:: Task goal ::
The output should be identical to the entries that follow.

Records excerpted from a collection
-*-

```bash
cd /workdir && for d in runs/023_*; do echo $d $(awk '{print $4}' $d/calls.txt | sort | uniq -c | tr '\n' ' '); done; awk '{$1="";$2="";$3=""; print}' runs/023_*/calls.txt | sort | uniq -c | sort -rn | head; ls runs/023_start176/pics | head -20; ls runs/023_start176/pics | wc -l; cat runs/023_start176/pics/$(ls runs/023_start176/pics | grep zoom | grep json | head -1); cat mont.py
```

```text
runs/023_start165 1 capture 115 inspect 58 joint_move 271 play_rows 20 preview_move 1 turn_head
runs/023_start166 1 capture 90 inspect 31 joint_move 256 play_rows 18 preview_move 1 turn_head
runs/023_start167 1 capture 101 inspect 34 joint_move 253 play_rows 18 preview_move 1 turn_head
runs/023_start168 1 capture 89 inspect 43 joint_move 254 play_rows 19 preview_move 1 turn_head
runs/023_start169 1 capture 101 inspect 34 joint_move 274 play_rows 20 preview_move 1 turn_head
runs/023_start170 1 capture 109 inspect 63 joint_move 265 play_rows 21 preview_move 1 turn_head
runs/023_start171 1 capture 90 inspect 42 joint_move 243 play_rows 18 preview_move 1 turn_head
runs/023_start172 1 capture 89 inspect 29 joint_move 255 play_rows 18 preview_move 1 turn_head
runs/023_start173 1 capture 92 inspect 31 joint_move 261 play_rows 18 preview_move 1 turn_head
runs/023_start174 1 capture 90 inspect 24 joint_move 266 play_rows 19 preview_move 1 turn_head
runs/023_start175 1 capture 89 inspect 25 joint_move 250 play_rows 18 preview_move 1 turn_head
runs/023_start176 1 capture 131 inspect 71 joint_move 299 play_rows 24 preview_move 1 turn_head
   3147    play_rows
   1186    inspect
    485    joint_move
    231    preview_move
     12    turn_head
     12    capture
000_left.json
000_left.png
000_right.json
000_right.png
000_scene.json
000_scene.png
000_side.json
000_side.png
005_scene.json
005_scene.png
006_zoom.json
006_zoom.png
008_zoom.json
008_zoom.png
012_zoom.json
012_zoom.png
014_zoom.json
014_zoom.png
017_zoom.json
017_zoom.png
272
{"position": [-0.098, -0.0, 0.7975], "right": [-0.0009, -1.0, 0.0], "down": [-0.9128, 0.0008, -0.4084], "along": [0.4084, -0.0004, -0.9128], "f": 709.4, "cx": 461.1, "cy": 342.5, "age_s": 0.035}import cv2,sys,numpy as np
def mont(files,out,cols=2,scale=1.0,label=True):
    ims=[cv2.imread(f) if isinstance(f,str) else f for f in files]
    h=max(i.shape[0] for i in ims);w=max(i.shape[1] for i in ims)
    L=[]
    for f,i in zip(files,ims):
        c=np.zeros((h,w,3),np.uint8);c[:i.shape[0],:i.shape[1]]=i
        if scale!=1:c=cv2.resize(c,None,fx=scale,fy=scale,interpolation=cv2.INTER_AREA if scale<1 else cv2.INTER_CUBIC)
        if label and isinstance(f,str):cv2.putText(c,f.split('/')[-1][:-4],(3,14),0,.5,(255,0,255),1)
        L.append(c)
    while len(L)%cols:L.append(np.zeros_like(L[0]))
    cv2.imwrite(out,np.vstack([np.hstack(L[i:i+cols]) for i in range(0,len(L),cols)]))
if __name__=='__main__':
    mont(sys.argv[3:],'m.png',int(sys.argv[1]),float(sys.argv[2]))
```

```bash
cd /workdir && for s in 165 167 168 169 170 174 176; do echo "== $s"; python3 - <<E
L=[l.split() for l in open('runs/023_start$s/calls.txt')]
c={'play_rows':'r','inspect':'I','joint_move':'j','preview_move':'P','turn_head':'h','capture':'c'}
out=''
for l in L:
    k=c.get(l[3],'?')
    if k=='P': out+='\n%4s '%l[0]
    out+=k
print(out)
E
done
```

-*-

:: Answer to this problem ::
```bash
cd /workdir && for d in runs/023_*; do echo $d $(awk '{print $4}' $d/calls.txt | sort | uniq -c | tr '\n' ' '); done; awk '{$1="";$2="";$3=""; print}' runs/023_*/calls.txt | sort | uniq -c | sort -rn | head; ls runs/023_start176/pics | head -20; ls runs/023_start176/pics | wc -l; cat runs/023_start176/pics/$(ls runs/023_start176/pics | grep zoom | grep json | head -1); cat mont.py
```

```text
runs/023_start165 1 capture 115 inspect 58 joint_move 271 play_rows 20 preview_move 1 turn_head
runs/023_start166 1 capture 90 inspect 31 joint_move 256 play_rows 18 preview_move 1 turn_head
runs/023_start167 1 capture 101 inspect 34 joint_move 253 play_rows 18 preview_move 1 turn_head
runs/023_start168 1 capture 89 inspect 43 joint_move 254 play_rows 19 preview_move 1 turn_head
runs/023_start169 1 capture 101 inspect 34 joint_move 274 play_rows 20 preview_move 1 turn_head
runs/023_start170 1 capture 109 inspect 63 joint_move 265 play_rows 21 preview_move 1 turn_head
runs/023_start171 1 capture 90 inspect 42 joint_move 243 play_rows 18 preview_move 1 turn_head
runs/023_start172 1 capture 89 inspect 29 joint_move 255 play_rows 18 preview_move 1 turn_head
runs/023_start173 1 capture 92 inspect 31 joint_move 261 play_rows 18 preview_move 1 turn_head
runs/023_start174 1 capture 90 inspect 24 joint_move 266 play_rows 19 preview_move 1 turn_head
runs/023_start175 1 capture 89 inspect 25 joint_move 250 play_rows 18 preview_move 1 turn_head
runs/023_start176 1 capture 131 inspect 71 joint_move 299 play_rows 24 preview_move 1 turn_head
   3147    play_rows
   1186    inspect
    485    joint_move
    231    preview_move
     12    turn_head
     12    capture
000_left.json
000_left.png
000_right.json
000_right.png
000_scene.json
000_scene.png
000_side.json
000_side.png
005_scene.json
005_scene.png
006_zoom.json
006_zoom.png
008_zoom.json
008_zoom.png
012_zoom.json
012_zoom.png
014_zoom.json
014_zoom.png
017_zoom.json
017_zoom.png
272
{"position": [-0.098, -0.0, 0.7975], "right": [-0.0009, -1.0, 0.0], "down": [-0.9128, 0.0008, -0.4084], "along": [0.4084, -0.0004, -0.9128], "f": 709.4, "cx": 461.1, "cy": 342.5, "age_s": 0.035}import cv2,sys,numpy as np
def mont(files,out,cols=2,scale=1.0,label=True):
    ims=[cv2.imread(f) if isinstance(f,str) else f for f in files]
    h=max(i.shape[0] for i in ims);w=max(i.shape[1] for i in ims)
    L=[]
    for f,i in zip(files,ims):
        c=np.zeros((h,w,3),np.uint8);c[:i.shape[0],:i.shape[1]]=i
        if scale!=1:c=cv2.resize(c,None,fx=scale,fy=scale,interpolation=cv2.INTER_AREA if scale<1 else cv2.INTER_CUBIC)
        if label and isinstance(f,str):cv2.putText(c,f.split('/')[-1][:-4],(3,14),0,.5,(255,0,255),1)
        L.append(c)
    while len(L)%cols:L.append(np.zeros_like(L[0]))
    cv2.imwrite(out,np.vstack([np.hstack(L[i:i+cols]) for i in range(0,len(L),cols)]))
if __name__=='__main__':
    mont(sys.argv[3:],'m.png',int(sys.argv[1]),float(sys.argv[2]))
```

```bash
cd /workdir && for s in 165 167 168 169 170 174 176; do echo "== $s"; python3 - <<E
L=[l.split() for l in open('runs/023_start$s/calls.txt')]
c={'play_rows':'r','inspect':'I','joint_move':'j','preview_move':'P','turn_head':'h','capture':'c'}
out=''
for l in L:
    k=c.get(l[3],'?')
    if k=='P': out+='\n%4s '%l[0]
    out+=k
print(out)
E
done
```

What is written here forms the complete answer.